As a moody, brooding entity. (“I’m gonna have to clean out these pesky humans some day.”)

I’m conflicted. I enjoy casual birding, and when I visit Hawai’i and can suddenly see many new birds, I should be thrilled. I did thrill to bright, different birds. Then I learned that virtually every bird I saw had been introduced to the islands in the past 150 years or so. It seemed none of the common ones (the birds hopping around parks and following the tourists around) could claim they were indigenous to any island in Hawaii. Still…they are quite different to commonly spotted birds where I live.


The Common Myna appeared everywhere on Hawaii and Maui. It’s native to Asia, but has spread so much it qualifies as “one of the world’s most invasive species,” according to the IUCN Species Survival Commission which listed it on its 100 of the World’s Worst Invasive Species (one of only three birds on it). When we first landed on the Big Island, and I heard this incessant chattering, I thought Starlings had made it to Hawai’i. It’s a noisy bird, and it looks a little bit like a Starling until you get close enough to see the yellow eye patch, the more brown body, and that it moves rapidly on the ground when it wants to.
The Saffron Finch comes from South America. It’s been on the Big Island (Hawaii) only since 1960. We only saw these in the Lili’uokalani Gardens and around our hotel, both of which are on a very small peninsula on the east edge of Hilo, Mokuako.

There are three common cardinals in Hawai’i, and none of them are native. One of them isn’t even a cardinal!
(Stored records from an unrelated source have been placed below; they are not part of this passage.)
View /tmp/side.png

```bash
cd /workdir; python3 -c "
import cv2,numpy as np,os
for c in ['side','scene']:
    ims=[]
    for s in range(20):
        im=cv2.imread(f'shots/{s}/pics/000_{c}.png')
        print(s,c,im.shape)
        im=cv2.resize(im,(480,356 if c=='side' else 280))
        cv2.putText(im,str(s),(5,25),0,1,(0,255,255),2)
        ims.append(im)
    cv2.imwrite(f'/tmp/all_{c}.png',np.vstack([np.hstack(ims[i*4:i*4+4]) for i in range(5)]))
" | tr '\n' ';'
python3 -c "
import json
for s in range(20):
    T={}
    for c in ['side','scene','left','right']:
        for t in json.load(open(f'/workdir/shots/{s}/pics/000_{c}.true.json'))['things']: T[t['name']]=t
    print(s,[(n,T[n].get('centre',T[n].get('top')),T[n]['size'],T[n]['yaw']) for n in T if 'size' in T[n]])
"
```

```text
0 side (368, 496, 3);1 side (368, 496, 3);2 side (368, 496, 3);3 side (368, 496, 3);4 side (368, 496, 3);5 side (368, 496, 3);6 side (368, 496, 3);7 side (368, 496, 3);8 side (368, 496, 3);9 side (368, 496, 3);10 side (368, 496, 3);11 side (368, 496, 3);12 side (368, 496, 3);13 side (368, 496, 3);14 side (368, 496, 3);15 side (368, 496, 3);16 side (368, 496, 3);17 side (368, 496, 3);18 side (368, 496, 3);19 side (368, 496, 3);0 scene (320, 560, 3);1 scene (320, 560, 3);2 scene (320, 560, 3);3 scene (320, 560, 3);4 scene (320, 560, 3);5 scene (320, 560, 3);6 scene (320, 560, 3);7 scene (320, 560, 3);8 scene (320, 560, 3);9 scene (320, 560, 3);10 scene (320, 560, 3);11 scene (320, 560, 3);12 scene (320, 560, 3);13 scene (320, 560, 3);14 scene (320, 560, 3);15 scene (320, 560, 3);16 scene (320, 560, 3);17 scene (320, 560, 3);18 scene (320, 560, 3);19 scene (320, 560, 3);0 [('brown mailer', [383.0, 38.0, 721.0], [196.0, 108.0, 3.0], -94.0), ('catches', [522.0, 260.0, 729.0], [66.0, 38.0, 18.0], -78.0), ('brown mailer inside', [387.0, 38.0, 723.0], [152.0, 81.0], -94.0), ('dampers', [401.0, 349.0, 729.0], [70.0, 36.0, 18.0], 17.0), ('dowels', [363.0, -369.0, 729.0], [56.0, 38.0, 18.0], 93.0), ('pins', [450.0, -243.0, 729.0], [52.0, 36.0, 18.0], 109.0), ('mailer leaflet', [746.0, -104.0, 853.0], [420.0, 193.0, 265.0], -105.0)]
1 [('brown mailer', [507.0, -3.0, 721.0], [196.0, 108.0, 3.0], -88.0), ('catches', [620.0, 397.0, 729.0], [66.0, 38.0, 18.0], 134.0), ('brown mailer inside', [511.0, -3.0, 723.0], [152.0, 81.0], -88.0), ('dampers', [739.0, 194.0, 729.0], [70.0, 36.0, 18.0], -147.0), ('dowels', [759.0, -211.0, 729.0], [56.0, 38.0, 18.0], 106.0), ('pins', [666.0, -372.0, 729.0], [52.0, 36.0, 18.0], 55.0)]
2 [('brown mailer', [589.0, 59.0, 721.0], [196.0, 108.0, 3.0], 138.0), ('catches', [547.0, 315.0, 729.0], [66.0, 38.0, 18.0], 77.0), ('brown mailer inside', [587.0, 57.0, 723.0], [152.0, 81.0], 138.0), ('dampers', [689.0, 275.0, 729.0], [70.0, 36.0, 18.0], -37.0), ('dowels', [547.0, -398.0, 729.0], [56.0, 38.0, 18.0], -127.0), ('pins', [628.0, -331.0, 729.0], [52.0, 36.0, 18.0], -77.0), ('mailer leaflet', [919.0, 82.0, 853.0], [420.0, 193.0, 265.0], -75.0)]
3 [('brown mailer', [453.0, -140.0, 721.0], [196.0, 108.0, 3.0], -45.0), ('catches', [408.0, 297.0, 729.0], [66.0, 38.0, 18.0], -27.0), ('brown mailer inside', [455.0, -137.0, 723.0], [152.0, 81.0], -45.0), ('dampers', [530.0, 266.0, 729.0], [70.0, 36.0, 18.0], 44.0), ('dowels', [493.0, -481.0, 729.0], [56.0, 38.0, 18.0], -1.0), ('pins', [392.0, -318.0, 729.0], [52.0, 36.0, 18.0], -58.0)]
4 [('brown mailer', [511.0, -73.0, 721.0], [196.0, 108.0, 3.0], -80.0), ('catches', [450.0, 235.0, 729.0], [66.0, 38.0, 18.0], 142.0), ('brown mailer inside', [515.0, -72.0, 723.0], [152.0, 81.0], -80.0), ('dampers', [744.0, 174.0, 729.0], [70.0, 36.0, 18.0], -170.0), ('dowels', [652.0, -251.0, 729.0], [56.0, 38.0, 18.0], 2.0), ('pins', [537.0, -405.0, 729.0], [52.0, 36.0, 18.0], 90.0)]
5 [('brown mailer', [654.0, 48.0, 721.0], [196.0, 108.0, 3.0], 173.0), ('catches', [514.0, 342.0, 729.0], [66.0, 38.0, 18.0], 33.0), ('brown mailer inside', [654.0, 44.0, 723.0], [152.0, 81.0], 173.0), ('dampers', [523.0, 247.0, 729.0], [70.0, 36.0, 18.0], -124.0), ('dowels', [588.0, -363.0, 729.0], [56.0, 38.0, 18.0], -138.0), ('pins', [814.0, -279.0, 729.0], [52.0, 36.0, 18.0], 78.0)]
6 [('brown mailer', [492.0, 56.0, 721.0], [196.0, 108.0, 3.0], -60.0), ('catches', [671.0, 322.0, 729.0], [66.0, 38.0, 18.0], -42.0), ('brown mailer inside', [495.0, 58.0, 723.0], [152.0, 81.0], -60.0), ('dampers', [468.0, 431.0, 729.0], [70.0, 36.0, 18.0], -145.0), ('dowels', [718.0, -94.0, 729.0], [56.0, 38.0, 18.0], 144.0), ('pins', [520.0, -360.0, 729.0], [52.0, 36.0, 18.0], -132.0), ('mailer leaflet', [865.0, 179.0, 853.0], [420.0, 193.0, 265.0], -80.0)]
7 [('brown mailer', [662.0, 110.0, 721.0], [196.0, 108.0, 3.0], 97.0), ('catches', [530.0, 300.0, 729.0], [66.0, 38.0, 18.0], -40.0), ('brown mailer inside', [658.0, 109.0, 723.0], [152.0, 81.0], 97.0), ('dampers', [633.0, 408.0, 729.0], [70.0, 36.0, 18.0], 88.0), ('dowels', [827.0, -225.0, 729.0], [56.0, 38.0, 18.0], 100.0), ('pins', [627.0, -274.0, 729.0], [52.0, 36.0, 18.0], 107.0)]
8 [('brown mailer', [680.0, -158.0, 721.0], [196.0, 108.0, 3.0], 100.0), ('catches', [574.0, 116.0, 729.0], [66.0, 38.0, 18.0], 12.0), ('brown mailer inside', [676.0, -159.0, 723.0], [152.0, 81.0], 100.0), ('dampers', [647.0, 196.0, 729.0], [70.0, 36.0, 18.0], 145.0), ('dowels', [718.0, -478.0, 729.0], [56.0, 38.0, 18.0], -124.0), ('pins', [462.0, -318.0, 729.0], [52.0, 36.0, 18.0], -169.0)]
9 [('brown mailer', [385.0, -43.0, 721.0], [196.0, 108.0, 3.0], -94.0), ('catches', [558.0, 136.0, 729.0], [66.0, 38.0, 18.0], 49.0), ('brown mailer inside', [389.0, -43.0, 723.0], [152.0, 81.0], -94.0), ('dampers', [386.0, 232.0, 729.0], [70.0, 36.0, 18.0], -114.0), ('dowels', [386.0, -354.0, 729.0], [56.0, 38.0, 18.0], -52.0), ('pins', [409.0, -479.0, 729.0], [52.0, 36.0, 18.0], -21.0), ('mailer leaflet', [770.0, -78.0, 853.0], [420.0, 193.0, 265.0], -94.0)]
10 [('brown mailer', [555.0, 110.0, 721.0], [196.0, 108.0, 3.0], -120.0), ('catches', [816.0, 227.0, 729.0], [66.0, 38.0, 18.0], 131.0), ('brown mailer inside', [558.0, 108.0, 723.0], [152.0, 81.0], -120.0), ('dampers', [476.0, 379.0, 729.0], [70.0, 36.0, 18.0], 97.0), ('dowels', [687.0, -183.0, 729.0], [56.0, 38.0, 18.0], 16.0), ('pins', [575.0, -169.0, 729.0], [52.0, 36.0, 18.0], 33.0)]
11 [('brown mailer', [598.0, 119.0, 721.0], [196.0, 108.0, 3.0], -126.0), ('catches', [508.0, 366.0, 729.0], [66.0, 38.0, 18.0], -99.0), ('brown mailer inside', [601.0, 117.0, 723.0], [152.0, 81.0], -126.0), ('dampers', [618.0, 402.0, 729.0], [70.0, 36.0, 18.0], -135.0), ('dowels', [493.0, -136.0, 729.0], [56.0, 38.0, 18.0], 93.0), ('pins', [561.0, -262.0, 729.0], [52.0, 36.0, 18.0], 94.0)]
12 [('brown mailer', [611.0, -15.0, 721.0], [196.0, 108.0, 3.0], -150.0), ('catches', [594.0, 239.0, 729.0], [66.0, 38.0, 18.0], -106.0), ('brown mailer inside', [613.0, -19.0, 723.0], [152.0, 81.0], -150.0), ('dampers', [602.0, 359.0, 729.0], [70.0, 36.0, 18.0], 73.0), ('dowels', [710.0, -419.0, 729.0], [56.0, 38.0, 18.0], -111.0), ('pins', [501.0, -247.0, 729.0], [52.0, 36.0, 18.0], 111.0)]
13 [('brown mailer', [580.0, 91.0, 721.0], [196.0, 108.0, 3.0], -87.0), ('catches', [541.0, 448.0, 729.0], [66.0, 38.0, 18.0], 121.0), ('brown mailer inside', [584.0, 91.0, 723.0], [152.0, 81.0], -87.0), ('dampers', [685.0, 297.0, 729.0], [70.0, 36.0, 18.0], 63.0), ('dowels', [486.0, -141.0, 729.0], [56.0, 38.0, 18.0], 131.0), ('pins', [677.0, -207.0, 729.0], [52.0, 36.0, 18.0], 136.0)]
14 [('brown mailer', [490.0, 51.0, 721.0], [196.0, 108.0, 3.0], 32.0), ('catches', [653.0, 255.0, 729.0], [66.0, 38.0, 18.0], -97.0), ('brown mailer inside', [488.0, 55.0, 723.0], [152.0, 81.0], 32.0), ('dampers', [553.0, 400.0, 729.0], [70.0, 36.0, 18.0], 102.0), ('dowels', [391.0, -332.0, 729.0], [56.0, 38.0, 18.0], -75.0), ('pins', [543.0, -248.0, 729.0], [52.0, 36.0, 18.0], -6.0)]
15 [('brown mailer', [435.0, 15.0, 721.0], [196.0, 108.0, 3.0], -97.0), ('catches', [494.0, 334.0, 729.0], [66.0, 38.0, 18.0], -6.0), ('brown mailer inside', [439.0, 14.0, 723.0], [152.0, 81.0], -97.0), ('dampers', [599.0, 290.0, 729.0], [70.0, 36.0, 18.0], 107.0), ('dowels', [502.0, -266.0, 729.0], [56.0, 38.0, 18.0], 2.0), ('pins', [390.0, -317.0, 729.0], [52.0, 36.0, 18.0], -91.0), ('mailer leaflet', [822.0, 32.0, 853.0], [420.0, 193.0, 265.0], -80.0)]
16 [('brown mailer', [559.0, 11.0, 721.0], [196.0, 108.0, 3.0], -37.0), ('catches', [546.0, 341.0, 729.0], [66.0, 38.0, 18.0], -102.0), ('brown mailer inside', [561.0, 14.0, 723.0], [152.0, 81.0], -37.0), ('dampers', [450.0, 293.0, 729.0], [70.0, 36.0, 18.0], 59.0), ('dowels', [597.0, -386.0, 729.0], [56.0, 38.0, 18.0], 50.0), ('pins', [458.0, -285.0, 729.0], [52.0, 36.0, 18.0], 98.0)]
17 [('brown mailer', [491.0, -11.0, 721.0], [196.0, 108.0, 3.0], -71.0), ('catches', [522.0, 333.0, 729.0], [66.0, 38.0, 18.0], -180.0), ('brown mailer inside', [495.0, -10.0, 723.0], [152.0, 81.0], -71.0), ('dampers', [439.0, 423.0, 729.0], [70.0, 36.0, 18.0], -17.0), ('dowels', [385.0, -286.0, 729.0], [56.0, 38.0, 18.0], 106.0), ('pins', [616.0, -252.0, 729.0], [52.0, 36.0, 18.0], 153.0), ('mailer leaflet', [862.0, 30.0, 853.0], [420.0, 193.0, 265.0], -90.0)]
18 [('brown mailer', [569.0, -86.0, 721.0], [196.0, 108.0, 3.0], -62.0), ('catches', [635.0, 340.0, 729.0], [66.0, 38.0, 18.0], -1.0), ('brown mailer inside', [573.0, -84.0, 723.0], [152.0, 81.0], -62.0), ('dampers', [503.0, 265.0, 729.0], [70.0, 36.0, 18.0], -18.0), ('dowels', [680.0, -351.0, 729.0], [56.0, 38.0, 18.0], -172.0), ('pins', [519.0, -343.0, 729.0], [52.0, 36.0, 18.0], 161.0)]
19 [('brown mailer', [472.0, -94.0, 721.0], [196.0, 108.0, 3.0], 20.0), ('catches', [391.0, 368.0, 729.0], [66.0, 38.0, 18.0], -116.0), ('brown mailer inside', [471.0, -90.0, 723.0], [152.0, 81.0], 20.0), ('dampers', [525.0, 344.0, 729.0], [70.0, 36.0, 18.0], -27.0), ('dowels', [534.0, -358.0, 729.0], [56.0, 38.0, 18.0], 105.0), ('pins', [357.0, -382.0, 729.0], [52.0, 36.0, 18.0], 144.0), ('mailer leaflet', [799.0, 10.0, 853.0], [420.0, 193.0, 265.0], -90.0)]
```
We saw two: I photographed only the Yellow-billed but we also saw the Red-crested. They both originate in Brazil, but the former has a wider range into Paraguay, Bolivia, Uruguay, and northern Argentina. Thankfully we didn’t see any Northern Cardinals. I see plenty of those at home, and it would have been very depressing. Because I have no photos of the Red-crested, I’m including one from Wikimedia Commons.

My biggest consternation regarding birds wasn’t the Northern Cardinal. It was the onslaught of House Sparrows which assail one in every open restaurant, marketplace, park, and you name it. The fearless critters even hopped into our room in Hilo on several occasions….

Though we saw plenty of spotted and zebra doves (both introduced from SE Asia), I failed to take a good photo of one. It remained until we traveled to Maui before I saw a bird endemic to the Hawaiian Islands…

Sifting my photos for birds proved beneficial when I tripped over one, and only one, photo of a different group of birds. The Chestnut Munia isn’t native to Hawai’i (of course), but it’s a pretty cool-looking bird nonetheless. In the photo below, the bird on the left is a classic, I’m-sure-it’s-a-Munia example. Moving left to right, birds #2 and #4 appear to be Munias but they’re not supposed to have breasts like that. (Males and females are supposed to look about the same.) Photos of immature birds don’t look like those two. Bird #3? I’ve no idea what that is, but I find it difficult to believe it would just hang out in this group without being one of them.

And in Maui I finally got a photo of one of these long-legged things which had bedeviled me on the Big Island. (Blurry photos? Sure, I’ve got ’em.) I don’t try to identify long-legged birds like this because they are so diverse and so similar. I don’t even know if this one is the same species as the ones which ran around on the rocky coasts of Hilo Bay.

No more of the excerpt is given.